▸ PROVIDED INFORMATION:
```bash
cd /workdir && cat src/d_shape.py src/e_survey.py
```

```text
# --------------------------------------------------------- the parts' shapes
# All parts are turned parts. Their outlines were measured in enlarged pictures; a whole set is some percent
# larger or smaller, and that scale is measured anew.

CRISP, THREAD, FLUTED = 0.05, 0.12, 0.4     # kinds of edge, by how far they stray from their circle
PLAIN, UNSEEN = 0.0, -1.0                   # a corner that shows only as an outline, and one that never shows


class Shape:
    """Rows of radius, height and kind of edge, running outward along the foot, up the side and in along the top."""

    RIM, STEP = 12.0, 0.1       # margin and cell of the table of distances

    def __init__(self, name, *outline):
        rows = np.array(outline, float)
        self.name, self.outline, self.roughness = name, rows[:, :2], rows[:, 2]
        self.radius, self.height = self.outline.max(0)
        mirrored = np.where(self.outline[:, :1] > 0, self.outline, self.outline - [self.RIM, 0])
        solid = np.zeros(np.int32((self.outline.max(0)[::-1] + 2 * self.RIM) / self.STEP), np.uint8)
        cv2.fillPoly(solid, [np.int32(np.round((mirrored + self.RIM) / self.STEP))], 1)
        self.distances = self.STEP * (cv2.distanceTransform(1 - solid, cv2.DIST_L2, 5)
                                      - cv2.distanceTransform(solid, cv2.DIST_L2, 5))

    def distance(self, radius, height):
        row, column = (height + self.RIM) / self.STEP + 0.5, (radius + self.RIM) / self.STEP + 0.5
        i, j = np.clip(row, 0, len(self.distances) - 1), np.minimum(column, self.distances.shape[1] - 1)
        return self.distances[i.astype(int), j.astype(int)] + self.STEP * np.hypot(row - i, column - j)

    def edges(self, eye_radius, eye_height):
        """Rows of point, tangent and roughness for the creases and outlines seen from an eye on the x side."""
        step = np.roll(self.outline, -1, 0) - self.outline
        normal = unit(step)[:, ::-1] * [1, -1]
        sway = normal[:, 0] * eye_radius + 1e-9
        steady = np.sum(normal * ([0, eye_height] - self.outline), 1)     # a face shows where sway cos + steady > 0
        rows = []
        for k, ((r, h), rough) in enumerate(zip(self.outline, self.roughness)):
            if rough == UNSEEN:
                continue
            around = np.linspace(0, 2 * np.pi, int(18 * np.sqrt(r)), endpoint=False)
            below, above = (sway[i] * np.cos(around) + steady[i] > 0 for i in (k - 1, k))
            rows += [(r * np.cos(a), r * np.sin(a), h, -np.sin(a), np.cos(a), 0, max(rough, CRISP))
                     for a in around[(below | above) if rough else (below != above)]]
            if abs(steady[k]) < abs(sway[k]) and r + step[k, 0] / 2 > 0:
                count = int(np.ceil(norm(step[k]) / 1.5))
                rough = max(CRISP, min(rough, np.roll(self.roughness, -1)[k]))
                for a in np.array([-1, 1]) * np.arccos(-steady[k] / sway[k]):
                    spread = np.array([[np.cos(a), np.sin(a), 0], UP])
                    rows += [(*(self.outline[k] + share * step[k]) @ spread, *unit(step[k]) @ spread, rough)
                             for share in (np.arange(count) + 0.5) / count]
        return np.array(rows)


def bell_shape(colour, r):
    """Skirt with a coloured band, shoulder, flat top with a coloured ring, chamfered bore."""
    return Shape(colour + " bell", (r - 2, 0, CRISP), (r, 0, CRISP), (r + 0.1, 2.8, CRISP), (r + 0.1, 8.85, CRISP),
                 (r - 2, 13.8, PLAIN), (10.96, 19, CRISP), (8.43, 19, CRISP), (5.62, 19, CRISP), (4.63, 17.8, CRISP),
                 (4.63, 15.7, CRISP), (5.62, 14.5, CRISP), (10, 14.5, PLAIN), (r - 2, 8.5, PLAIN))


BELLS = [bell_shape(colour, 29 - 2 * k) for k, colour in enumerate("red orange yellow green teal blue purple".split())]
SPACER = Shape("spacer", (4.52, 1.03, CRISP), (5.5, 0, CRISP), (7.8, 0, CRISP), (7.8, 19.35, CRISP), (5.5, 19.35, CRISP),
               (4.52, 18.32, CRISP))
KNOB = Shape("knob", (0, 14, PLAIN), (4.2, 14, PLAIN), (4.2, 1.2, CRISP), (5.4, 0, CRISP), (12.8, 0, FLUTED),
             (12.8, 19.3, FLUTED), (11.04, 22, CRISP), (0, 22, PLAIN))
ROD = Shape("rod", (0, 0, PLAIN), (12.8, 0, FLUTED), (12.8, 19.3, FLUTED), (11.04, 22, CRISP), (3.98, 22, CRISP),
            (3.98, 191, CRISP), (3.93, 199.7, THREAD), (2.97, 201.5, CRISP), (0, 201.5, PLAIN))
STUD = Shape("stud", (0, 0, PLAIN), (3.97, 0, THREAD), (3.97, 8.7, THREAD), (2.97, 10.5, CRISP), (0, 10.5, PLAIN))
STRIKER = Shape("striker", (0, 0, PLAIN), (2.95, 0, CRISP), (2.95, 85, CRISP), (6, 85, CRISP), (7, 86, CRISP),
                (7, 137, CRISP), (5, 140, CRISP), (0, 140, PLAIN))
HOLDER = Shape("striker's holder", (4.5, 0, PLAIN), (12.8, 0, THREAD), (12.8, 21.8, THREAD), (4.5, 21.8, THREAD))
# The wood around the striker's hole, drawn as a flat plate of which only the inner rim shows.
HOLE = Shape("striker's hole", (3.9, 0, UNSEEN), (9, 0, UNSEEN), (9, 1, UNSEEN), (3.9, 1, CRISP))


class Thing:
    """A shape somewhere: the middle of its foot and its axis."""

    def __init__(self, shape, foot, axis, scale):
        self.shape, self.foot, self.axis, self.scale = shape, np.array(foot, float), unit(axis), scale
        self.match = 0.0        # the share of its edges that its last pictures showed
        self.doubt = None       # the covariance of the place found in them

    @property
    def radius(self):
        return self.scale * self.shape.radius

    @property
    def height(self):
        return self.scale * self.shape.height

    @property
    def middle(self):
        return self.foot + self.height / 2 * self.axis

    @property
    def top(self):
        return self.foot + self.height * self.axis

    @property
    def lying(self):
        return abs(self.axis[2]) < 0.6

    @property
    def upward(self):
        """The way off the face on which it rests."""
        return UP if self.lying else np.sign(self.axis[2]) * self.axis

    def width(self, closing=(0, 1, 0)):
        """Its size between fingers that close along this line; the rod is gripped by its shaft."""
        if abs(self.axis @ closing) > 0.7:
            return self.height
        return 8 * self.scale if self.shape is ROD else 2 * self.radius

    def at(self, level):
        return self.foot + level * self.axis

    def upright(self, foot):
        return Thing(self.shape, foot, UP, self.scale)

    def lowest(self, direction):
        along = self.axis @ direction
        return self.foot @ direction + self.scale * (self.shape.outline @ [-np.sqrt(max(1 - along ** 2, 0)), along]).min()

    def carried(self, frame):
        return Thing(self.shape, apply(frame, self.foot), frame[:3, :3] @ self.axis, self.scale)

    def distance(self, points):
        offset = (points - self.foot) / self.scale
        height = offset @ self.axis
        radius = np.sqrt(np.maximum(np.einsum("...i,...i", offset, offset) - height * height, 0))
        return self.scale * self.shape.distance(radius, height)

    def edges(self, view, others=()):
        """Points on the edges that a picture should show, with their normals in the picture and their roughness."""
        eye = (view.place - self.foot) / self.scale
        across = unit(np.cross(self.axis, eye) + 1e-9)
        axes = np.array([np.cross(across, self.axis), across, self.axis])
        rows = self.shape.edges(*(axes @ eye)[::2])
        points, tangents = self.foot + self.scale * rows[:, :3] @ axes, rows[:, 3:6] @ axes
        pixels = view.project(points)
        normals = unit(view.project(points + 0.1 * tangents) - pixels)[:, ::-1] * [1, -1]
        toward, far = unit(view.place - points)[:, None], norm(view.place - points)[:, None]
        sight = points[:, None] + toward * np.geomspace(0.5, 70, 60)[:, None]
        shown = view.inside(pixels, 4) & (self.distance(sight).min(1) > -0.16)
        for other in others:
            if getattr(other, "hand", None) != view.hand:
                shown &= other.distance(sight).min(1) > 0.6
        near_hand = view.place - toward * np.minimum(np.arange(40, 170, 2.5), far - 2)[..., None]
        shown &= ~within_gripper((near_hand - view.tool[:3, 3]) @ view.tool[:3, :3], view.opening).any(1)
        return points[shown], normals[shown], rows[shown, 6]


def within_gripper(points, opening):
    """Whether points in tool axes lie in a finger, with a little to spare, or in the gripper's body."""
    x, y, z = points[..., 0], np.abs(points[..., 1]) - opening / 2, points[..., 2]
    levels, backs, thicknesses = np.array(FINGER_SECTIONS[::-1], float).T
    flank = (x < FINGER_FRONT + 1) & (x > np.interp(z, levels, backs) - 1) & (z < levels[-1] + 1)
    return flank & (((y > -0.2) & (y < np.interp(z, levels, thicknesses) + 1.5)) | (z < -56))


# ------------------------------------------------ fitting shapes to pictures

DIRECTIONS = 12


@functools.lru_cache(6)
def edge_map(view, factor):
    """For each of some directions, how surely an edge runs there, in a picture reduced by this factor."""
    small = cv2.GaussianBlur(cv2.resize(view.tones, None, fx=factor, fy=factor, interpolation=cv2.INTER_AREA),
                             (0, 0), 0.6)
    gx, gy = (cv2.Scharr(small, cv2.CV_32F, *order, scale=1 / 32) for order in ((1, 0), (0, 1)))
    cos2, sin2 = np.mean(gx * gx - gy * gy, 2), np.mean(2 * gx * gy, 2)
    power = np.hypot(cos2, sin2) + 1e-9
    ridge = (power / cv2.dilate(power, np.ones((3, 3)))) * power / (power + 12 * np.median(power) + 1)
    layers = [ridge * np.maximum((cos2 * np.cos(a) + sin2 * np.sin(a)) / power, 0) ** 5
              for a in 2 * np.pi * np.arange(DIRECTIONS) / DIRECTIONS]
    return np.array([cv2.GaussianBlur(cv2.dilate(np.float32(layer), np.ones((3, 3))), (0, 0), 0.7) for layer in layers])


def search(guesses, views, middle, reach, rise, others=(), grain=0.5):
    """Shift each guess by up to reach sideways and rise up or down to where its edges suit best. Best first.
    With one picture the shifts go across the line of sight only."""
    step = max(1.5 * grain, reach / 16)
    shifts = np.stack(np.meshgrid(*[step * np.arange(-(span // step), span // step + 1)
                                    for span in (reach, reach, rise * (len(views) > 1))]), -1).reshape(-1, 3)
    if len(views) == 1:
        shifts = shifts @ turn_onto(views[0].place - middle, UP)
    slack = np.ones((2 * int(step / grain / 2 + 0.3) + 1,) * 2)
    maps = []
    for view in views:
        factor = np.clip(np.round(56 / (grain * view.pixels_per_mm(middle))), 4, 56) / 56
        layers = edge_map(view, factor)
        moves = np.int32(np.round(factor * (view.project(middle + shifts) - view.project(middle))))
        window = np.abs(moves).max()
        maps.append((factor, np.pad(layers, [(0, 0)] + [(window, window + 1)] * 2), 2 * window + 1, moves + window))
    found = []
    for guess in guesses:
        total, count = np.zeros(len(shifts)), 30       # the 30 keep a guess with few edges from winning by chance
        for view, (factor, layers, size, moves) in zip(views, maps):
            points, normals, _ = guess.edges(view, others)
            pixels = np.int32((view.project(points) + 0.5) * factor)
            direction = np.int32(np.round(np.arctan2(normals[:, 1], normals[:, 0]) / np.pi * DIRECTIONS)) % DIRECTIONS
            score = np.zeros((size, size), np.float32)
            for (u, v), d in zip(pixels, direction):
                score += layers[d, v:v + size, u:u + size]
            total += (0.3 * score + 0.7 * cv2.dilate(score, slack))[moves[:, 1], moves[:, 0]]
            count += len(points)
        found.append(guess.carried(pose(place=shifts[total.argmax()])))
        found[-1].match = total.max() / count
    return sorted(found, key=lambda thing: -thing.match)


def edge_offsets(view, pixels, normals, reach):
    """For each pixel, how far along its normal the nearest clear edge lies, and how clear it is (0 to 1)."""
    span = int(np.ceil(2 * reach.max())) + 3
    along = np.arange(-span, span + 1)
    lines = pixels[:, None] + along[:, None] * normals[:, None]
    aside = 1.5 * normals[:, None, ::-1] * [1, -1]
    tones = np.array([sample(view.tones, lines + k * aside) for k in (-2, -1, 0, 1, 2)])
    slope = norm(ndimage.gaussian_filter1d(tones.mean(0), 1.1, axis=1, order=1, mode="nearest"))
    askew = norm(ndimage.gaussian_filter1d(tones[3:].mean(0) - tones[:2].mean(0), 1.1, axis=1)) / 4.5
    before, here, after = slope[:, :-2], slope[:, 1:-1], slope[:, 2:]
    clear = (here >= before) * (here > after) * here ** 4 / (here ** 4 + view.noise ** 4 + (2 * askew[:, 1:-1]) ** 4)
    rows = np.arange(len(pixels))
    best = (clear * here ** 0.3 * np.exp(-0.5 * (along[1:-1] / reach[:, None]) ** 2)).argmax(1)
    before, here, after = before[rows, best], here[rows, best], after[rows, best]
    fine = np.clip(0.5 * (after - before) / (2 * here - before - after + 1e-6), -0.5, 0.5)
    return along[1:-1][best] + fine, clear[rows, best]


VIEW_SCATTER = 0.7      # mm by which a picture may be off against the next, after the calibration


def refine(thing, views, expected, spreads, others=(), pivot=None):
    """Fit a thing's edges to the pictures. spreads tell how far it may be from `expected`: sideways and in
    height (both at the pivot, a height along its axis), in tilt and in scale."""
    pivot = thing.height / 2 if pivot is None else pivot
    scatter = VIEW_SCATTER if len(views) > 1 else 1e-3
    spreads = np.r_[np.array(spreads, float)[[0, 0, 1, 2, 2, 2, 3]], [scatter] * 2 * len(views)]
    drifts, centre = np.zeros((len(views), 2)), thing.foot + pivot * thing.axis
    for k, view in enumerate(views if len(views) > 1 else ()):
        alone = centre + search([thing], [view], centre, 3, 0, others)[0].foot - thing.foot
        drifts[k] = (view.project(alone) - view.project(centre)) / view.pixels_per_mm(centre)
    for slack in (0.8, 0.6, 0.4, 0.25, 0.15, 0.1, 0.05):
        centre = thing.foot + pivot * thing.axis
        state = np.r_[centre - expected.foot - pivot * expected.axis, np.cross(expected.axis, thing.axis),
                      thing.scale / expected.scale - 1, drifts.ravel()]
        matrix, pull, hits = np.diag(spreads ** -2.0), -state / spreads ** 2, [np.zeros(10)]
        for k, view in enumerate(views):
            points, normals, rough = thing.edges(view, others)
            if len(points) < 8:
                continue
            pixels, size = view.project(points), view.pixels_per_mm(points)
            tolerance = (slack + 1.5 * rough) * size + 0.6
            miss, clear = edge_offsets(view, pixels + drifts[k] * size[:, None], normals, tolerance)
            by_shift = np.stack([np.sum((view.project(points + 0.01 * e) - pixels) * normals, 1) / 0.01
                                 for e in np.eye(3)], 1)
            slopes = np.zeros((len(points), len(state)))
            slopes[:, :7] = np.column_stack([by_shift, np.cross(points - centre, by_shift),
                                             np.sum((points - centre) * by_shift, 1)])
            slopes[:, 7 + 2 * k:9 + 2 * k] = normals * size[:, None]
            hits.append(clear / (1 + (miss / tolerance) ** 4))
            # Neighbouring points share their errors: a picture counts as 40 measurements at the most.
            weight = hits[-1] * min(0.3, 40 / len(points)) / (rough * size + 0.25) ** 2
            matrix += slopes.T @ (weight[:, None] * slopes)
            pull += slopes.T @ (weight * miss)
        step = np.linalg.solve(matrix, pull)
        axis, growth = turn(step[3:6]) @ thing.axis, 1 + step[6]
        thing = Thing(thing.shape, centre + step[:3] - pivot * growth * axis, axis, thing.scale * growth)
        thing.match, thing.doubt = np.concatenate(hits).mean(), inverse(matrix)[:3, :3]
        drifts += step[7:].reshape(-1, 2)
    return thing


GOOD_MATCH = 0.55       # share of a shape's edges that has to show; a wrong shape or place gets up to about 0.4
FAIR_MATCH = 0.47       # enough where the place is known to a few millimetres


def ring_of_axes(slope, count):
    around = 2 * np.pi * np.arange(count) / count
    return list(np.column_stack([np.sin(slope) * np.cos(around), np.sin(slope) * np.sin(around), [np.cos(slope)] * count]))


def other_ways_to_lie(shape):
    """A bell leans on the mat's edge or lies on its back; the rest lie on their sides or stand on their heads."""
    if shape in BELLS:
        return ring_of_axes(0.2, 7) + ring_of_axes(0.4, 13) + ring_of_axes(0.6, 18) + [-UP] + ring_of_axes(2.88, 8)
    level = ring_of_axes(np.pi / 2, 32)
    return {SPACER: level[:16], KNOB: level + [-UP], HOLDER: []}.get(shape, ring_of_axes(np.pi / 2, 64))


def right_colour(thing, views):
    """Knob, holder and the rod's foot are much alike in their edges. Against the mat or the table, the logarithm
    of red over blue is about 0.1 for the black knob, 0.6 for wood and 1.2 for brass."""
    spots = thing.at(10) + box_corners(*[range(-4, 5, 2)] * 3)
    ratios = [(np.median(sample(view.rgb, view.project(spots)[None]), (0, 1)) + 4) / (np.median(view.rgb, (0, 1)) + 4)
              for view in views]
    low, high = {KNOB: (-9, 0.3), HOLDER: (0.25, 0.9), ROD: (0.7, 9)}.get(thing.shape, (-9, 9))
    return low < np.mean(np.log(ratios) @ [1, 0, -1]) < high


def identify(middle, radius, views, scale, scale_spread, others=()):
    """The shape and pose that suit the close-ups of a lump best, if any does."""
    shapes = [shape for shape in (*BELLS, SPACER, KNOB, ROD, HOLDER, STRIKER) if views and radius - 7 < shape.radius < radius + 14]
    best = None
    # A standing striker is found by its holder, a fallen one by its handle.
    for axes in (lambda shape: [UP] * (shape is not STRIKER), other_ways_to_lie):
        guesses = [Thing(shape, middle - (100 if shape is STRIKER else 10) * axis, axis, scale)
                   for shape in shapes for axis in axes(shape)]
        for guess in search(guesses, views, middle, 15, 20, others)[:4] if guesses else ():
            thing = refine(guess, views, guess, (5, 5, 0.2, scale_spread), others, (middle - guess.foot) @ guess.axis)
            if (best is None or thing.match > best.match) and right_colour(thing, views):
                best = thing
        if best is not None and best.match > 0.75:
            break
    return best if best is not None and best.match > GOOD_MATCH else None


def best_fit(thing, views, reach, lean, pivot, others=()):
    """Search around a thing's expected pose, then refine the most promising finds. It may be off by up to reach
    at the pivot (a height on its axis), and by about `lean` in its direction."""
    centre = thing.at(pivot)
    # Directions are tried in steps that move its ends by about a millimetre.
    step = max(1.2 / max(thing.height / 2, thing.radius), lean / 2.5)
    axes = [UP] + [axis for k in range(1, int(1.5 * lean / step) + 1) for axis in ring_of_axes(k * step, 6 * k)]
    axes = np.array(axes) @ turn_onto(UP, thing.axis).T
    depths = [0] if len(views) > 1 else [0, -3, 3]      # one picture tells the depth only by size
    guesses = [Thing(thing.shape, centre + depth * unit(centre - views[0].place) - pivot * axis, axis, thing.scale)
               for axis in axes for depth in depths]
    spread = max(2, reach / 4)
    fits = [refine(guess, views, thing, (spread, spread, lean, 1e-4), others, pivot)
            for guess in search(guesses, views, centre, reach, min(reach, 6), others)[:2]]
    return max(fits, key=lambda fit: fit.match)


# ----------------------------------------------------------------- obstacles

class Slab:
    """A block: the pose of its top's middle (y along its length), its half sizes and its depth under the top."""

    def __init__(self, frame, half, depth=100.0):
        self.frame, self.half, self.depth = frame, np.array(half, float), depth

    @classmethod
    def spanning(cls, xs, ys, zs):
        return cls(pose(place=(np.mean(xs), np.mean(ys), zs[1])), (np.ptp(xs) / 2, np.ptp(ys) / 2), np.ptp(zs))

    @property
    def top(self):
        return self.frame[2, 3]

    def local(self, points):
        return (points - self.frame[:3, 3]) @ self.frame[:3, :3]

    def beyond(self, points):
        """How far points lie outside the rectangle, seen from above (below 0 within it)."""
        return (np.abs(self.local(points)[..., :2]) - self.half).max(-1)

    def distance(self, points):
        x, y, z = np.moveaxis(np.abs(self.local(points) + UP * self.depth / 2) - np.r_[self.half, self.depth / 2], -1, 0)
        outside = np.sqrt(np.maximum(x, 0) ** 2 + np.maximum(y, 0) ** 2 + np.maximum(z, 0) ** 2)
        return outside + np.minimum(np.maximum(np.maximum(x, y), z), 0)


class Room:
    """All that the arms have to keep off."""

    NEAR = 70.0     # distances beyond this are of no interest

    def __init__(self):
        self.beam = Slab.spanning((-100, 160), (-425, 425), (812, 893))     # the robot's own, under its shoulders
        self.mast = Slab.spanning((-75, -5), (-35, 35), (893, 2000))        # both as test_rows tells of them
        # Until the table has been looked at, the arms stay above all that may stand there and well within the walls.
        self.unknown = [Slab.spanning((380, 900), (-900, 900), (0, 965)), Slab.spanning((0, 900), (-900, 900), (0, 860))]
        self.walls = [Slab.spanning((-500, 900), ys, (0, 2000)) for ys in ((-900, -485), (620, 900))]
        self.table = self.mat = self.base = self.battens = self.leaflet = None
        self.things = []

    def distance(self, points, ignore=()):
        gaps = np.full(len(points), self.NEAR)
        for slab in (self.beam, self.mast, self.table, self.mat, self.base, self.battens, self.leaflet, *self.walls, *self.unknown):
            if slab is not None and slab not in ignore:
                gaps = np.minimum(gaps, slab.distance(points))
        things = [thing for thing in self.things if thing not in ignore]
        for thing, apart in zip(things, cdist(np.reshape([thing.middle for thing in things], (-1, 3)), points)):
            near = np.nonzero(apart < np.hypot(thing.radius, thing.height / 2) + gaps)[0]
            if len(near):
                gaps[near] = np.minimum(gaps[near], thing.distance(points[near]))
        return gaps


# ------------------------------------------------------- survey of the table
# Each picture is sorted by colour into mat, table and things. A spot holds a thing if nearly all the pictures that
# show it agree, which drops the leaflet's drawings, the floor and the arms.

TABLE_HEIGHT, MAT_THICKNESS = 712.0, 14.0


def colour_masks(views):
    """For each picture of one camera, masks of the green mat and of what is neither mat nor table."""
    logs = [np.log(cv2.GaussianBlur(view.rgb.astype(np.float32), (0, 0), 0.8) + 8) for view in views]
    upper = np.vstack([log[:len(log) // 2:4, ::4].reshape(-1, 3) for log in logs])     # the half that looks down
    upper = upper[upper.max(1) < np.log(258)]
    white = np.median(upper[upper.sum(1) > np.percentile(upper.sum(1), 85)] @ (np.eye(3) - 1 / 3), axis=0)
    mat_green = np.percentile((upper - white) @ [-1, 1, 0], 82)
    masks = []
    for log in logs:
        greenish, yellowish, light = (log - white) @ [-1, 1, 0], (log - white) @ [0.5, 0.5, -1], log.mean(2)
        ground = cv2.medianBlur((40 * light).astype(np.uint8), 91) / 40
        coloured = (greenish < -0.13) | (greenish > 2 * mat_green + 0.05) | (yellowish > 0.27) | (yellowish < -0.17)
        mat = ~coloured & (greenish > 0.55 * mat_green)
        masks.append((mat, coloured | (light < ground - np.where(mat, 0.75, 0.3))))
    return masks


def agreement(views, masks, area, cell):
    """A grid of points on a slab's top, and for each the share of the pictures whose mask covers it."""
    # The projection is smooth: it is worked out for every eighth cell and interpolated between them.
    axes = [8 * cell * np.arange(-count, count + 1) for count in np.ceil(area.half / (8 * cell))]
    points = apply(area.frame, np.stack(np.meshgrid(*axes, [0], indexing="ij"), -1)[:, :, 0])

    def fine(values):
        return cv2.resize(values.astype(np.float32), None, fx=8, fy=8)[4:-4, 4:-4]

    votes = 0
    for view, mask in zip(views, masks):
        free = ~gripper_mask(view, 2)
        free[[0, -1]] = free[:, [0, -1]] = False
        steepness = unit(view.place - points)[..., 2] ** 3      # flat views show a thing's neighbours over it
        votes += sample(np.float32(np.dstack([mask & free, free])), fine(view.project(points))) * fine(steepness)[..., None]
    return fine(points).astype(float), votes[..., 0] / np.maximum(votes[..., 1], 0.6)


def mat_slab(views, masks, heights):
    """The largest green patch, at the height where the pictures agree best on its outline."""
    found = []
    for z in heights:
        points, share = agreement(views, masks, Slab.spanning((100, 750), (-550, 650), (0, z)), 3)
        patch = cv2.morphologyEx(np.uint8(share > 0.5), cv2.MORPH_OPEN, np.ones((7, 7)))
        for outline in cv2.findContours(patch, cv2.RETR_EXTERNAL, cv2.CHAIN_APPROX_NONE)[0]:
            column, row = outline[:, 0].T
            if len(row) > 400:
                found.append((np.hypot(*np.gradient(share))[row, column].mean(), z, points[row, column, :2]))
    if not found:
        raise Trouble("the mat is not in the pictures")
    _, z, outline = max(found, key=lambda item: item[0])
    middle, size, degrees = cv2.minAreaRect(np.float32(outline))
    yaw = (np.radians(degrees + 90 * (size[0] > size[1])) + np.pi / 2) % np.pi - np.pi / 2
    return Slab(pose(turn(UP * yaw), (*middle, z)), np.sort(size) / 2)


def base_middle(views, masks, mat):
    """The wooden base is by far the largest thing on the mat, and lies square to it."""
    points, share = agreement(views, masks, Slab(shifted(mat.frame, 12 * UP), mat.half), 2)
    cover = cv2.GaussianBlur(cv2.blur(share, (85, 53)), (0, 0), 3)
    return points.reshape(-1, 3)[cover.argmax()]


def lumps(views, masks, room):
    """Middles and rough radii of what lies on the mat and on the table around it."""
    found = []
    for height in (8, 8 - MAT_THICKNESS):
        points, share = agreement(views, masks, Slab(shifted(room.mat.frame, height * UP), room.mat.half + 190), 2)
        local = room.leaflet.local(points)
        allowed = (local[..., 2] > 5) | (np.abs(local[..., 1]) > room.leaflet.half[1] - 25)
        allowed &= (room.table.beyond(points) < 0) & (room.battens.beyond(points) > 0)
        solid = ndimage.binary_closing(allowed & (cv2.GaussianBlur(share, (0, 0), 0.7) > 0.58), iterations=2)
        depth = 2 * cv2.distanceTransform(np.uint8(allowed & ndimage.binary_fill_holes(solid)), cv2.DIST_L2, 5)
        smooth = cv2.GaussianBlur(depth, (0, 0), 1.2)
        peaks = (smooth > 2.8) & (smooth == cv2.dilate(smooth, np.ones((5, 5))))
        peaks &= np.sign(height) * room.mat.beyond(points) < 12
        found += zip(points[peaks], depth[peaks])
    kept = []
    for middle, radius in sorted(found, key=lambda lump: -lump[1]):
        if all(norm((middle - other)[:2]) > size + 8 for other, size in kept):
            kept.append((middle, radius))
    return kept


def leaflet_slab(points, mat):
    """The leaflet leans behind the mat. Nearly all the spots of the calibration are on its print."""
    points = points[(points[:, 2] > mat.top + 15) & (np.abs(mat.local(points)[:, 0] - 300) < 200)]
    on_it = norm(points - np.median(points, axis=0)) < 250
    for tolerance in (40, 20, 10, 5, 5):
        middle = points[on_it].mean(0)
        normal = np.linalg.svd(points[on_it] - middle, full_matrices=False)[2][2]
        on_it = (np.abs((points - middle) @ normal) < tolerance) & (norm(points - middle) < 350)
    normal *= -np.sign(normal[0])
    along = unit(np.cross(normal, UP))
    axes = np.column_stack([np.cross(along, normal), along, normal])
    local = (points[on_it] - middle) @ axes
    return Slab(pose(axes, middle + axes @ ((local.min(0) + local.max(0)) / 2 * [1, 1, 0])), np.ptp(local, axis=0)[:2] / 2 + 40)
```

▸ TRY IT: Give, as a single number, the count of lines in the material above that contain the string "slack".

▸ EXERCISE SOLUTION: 4